Dans le fracas discret des grandes mutations, une figure familière refait surface sur l’échiquier politique de la capitale gabonaise. Adrien Nguema Mba, ancien ministre du Travail et de la Lutte contre le chômage, est désormais investi des rênes de la commune de Libreville. Par décret du Comité pour la transition et la restauration des institutions (CTRI), il succède au Général de brigade Judes Ibrahim Rapontchombo, à la veille d’un tournant politique majeur : l’investiture du président démocratiquement élu, Brice Clotaire Oligui Nguema.
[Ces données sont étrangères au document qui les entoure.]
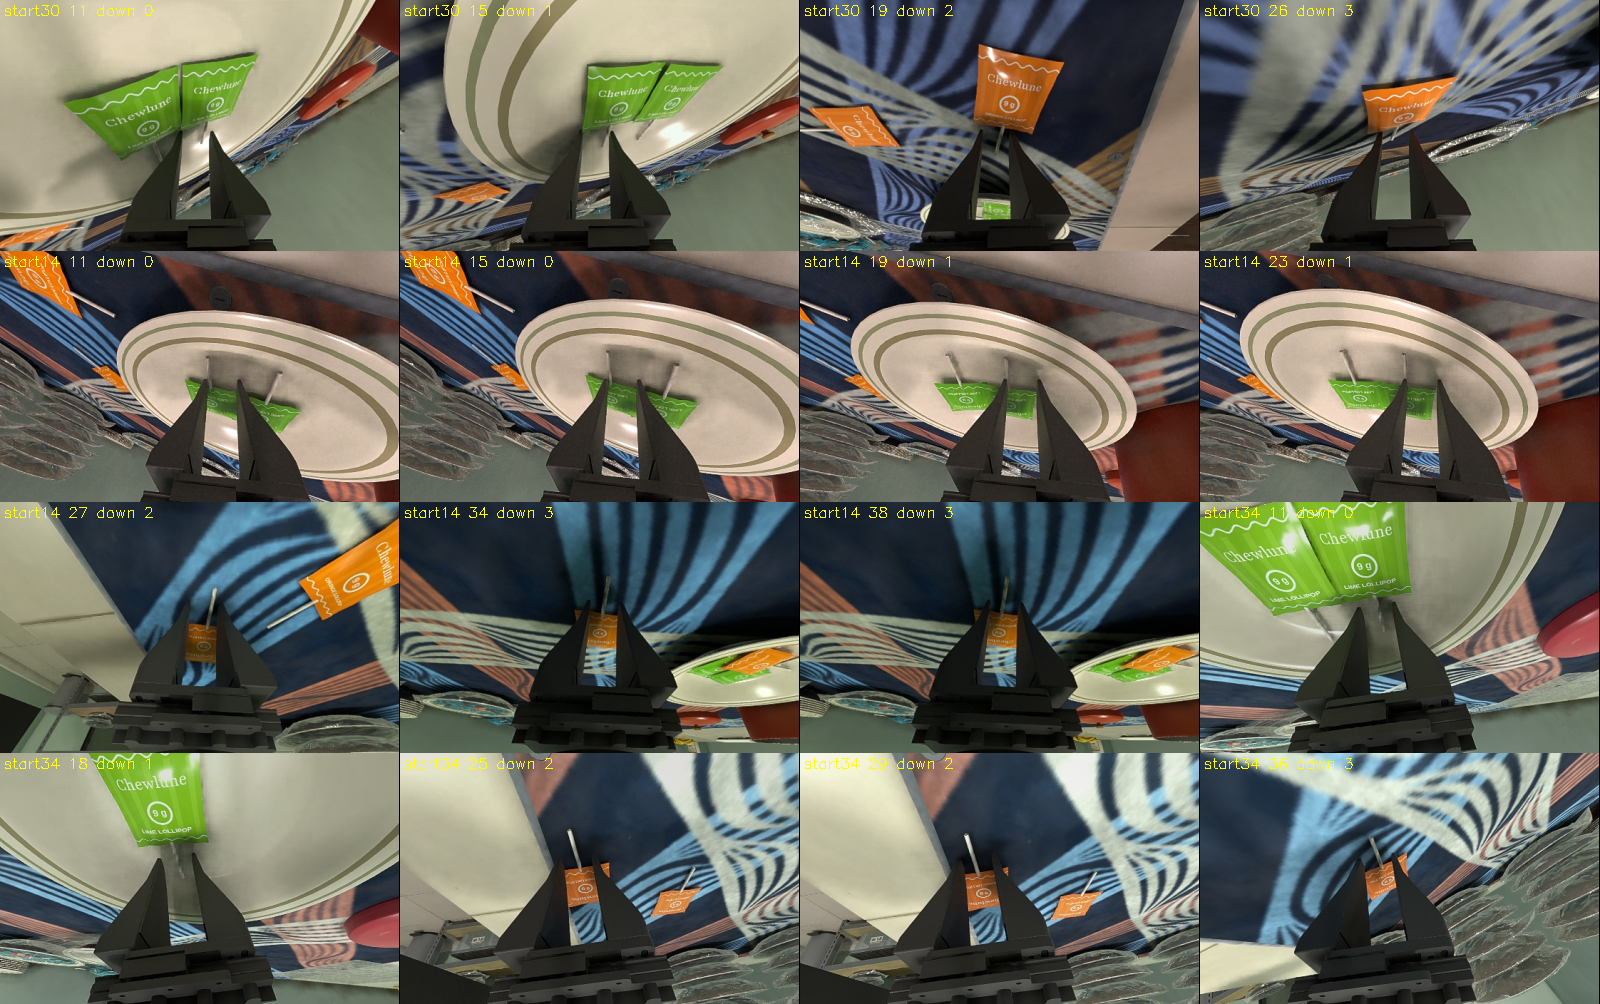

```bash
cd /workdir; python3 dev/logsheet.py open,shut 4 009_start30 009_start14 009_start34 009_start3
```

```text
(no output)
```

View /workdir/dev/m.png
Tel un fils prodigue retournant aux origines de son engagement, Adrien Nguema Mba retrouve les murs familiers de l’hôtel de ville, cette maison commune qu’il connaît intimement pour y avoir jadis exercé en tant que troisième adjoint au maire et secrétaire général. Son retour ne relève pas du hasard mais d’un destin politique mûrement écrit, au moment où s’achève l’intermède militaire du CTRI et s’ouvre l’ère républicaine.
Le communiqué n°072, lu par le Colonel Ulrich Manfoumbi Manfoumbi, annonce une série de nominations d’importance, mais c’est bien celle d’Adrien Nguema Mba qui capte l’attention. Le départ du général Rapontchombo, en poste depuis septembre 2023 après le coup d’État du 30 août, marque la fin d’un cycle. Le relais est désormais passé à un civil, en symbole de normalisation institutionnelle.
Libreville, cité en quête de renouveau, attend de son nouveau délégué spécial qu’il impulse une dynamique forte dans la gestion urbaine, notamment en matière d’assainissement et de propreté. Le défi est de taille, mais le ton est donné : il s’agit non seulement de gouverner, mais de réconcilier la ville avec elle-même.
En ce 3 mai, date de l’investiture au stade d’Agondjé, la nomination d’Adrien Nguema Mba résonne comme un acte politique fort. Il revient non comme un suppléant, mais comme un homme d’expérience, un bâtisseur appelé à panser les failles et réanimer l’espoir dans la capitale.